When I was younger, I never thought about this at all…I figured if I’d done the work, learned the pieces, my instrument was in good repair and I had a good reed, that’s all I needed to do. But preparation doesn’t stop with the mechanics of playing music; it actually starts there.

Because I have hand problems now, I have to think a great deal more about what I’m going to do, whether it’s with music, writing, or anything else. And what I’ve found is that if I put myself into a calmer frame of mind and tell myself I’m going to do the best I can, and not beat myself up beforehand because I can’t do what I once was so easily able to do, I come pretty close to being able to do what I used to do so effortlessly.

Now, I did prepare for big moments on stage, of course. I mentally played through solos, recitals, various high-profile gigs…so this mindset is not totally alien to me.
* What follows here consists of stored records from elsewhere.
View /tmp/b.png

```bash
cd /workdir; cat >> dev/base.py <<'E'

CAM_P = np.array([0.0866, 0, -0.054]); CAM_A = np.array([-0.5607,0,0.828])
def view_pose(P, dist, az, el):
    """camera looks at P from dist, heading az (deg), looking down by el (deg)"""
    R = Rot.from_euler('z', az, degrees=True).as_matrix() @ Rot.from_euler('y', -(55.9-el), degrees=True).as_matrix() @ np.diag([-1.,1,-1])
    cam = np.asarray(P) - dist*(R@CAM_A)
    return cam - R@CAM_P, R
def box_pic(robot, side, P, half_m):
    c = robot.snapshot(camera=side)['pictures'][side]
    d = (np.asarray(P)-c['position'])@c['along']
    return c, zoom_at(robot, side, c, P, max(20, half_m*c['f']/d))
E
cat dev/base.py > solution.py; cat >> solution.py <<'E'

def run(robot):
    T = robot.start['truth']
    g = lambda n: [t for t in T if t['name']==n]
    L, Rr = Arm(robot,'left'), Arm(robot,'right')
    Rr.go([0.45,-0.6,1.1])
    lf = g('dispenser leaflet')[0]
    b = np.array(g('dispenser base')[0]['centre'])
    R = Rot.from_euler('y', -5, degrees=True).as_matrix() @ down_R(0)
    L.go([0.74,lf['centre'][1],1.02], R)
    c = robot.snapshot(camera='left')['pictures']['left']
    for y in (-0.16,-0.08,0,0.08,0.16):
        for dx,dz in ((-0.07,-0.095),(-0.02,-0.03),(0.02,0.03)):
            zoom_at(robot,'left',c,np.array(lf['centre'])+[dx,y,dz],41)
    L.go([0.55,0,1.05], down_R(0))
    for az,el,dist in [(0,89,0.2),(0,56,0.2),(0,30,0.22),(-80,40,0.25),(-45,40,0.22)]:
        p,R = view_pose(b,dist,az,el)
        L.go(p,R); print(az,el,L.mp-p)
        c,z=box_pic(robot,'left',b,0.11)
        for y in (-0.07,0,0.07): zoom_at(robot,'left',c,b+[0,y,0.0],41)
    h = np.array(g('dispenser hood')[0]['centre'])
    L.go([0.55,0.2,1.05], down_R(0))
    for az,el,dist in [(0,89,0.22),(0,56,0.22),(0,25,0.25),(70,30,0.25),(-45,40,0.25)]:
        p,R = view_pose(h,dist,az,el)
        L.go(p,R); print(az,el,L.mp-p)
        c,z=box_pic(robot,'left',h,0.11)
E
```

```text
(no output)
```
I’d never thought about it with a run-of-the-mill concert before, though.

So, as I was thinking about this, I wondered if it might help my writing, to stay in that same mindset as best I can. Just the belief that I can do it may make a difference on a bad day…and we all need that, whether we realize it or not.

Granted, I write on different days for different reasons. Sometimes I am writing an intensely emotional scene and I need to be able to feel that. Staying detached under such a circumstance won’t work.

But the belief that I can affect my own outcome a little…that is worth having.

You see, the biggest threat to creativity is the belief that it doesn’t matter. That who you are, that what you create, won’t ever make a difference to anyone.

We creative types have to have at least a small bit of an ego to take up a creative profession; otherwise, we’d get ground to powder quickly, as creating against strong headwinds is not for the faint of heart.

So, just for today, I want you — and me — to believe one thing:

It does matter.

What you do, what you create, what you are, all matters.

Don’t let anyone tell you different. And keep doing whatever you need to do, in order to be your best self.